Au cours des dernières années, il apparaît que l'emploi des mines antipersonnel est globalement sur le déclin, la production a chuté énormément, le commerce s'est arrêté presque complètement, les stocks sont rapidement détruits, le financement pour les programmes d'action contre les mines est en hausse, tandis que le nombre de victimes des mines dans certains des Etats les plus affectés a beaucoup baissé. Un certain nombre d'Etats non Parties et non signataires du Traité d'interdiction des mines adoptent des mesures vers l'élimination des mines antipersonnel et l'adhésion au Traité d'interdiction.

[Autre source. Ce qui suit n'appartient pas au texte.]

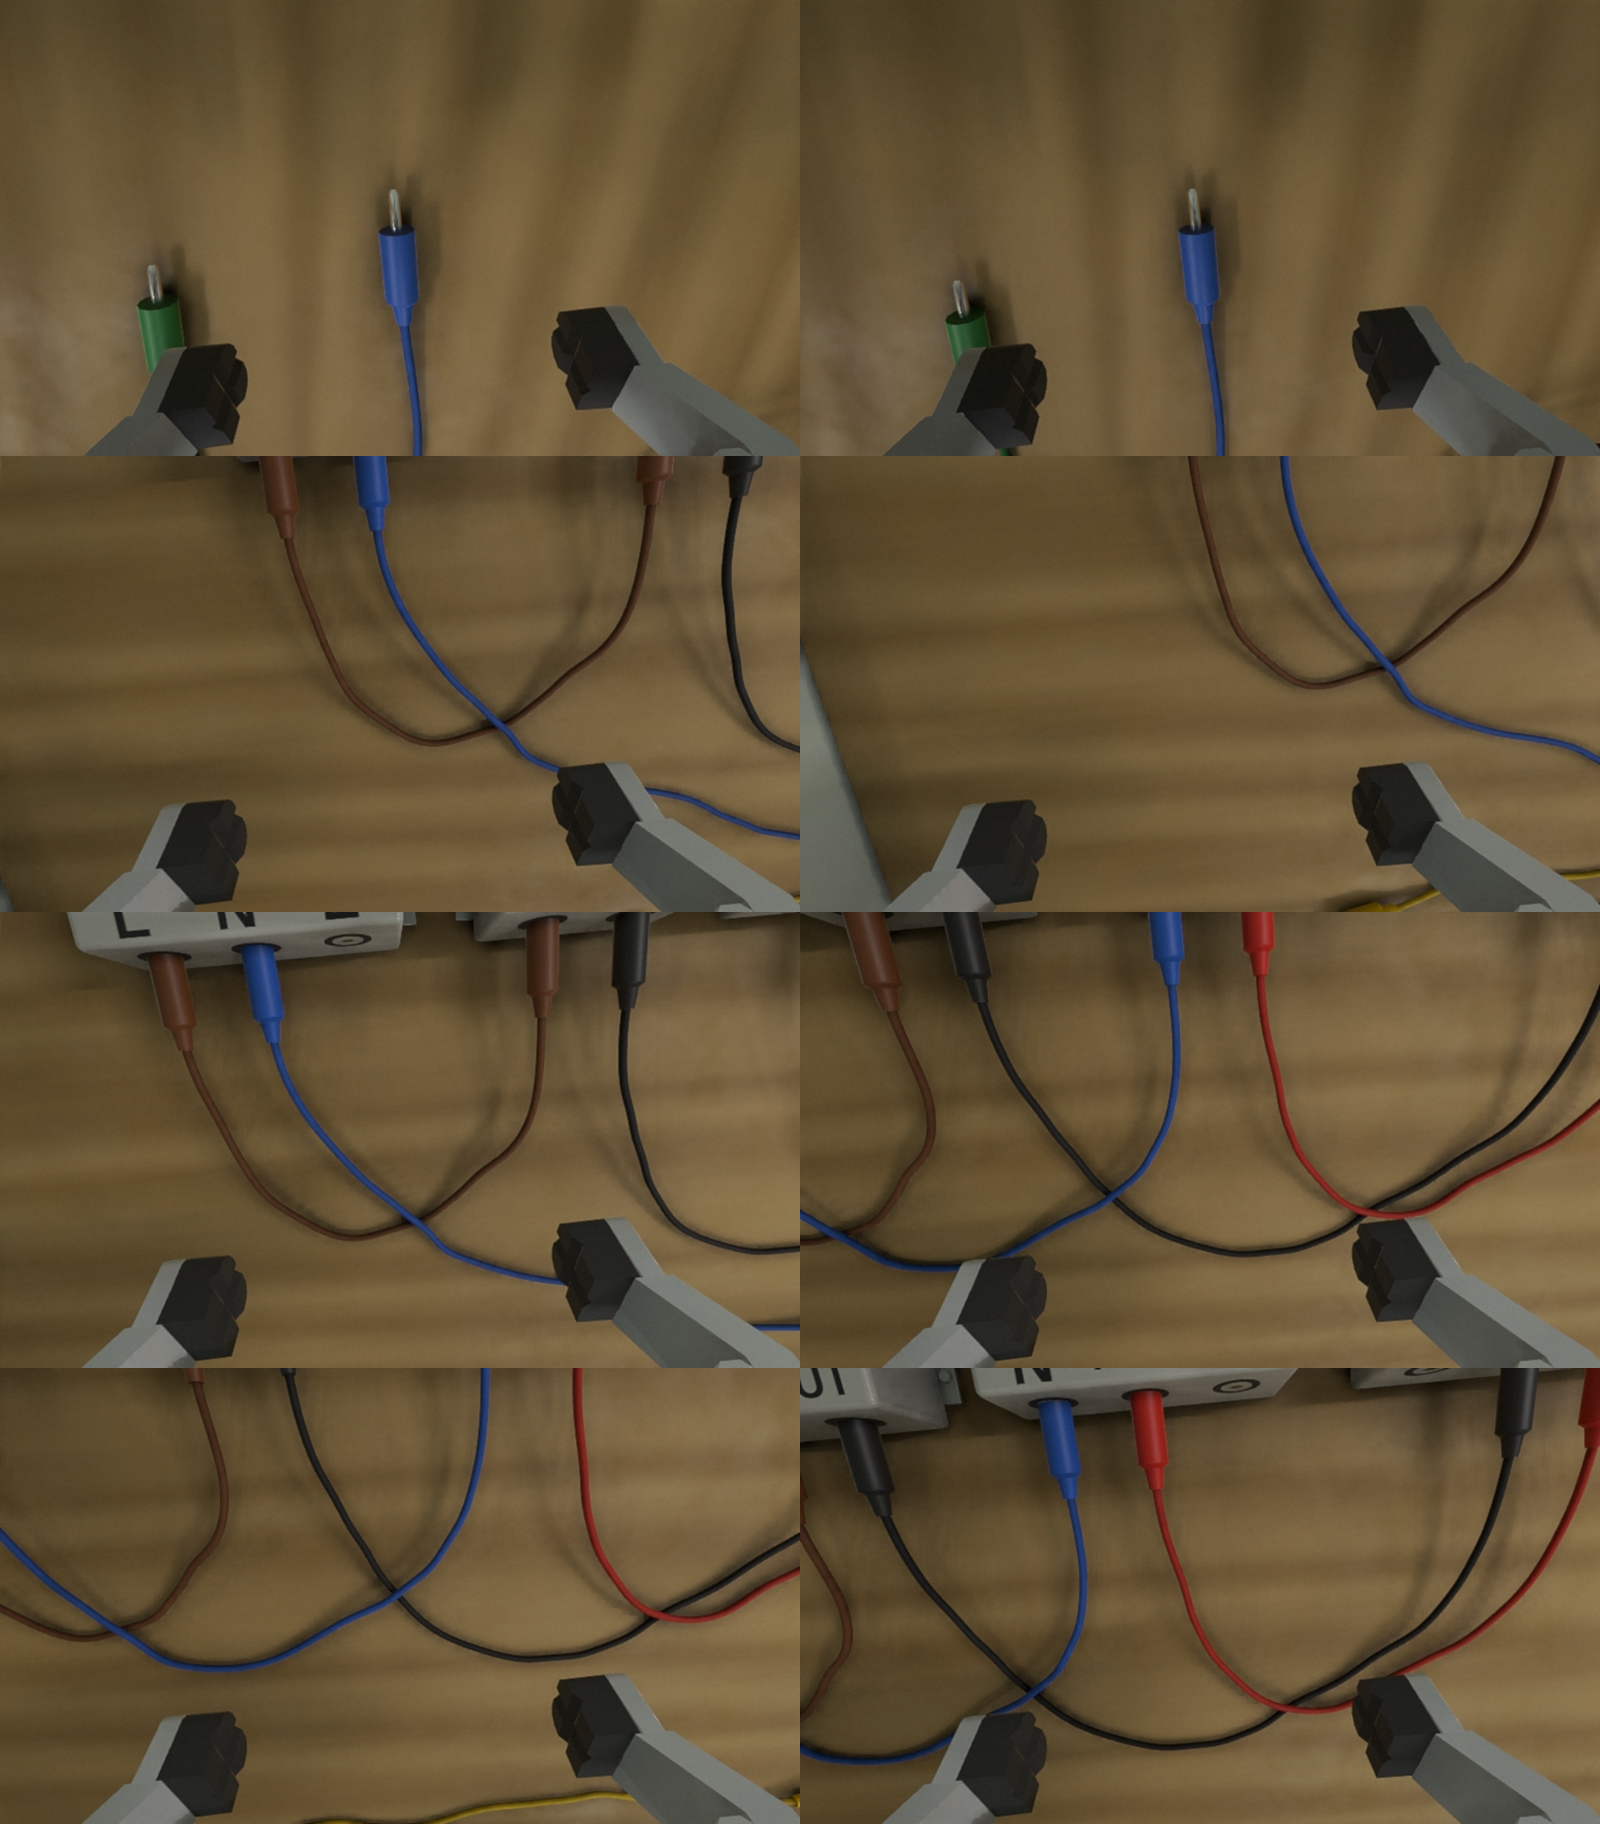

Il faut aussi souligner qu'il n'y a pas de preuve tangible et vérifiable d'aucun Etat Partie ayant violé les interdictions du Traité d'interdiction des mines, celles qui interdisent l'emploi, la production et le transfert. Parmi les développements notables depuis le Rapport 1999 de l'Observatoire des Mines, l'établissement du programme de travail du Groupe Permanent d'Experts intersessionnel qui a pour but de promouvoir la mise en oeuvre pleine et effective du Traité d'interdiction des mines.

D'un autre côté, parmi les développements les plus déplorables depuis le Rapport 1999 de l'Observatoire des Mines on note : (1) l'emploi intensif des mines antipersonnel dans les conflits en Tchétchénie et au Kosovo, en particulier par les forces russes et yougoslaves, et (2) la poursuite de l'emploi des mines antipersonnel par l'Angola signataire du Traité, et l'usage probable de mines antipersonnel par le Burundi et le Soudan, également signataires du Traité. Dans la période que couvre le rapport, il y a eu emploi des mines antipersonnel dans trois autres conflits : Tchétchénie/Daguestan, Cachemire et Philippines. En raison de l'emploi à grande échelle des mines antipersonnel par des pays non signataires du Traité d'interdiction des mines dans les nouveaux conflits en Tchétchénie et en Yougoslavie/Kosovo, il est certain qu'il y a eu davantage de mines antipersonnel disséminées au cours de cette période de recherche que pendant la période précédente.

Les ressources allouées aux programmes d'action contre les mines, comprenant les activités de déminage, de sensibilisation aux dangers des mines et d'assistance aux victimes, demeurent insuffisantes. A l'heure où il existe un risque que la communauté internationale détourne son attention afin de traiter d'autres questions, il est au contraire nécessaire de redoubler d'efforts pour enlever les mines plus rapidement et mieux répondre aux besoins des victimes des mines et des communautés affectées par ces armes.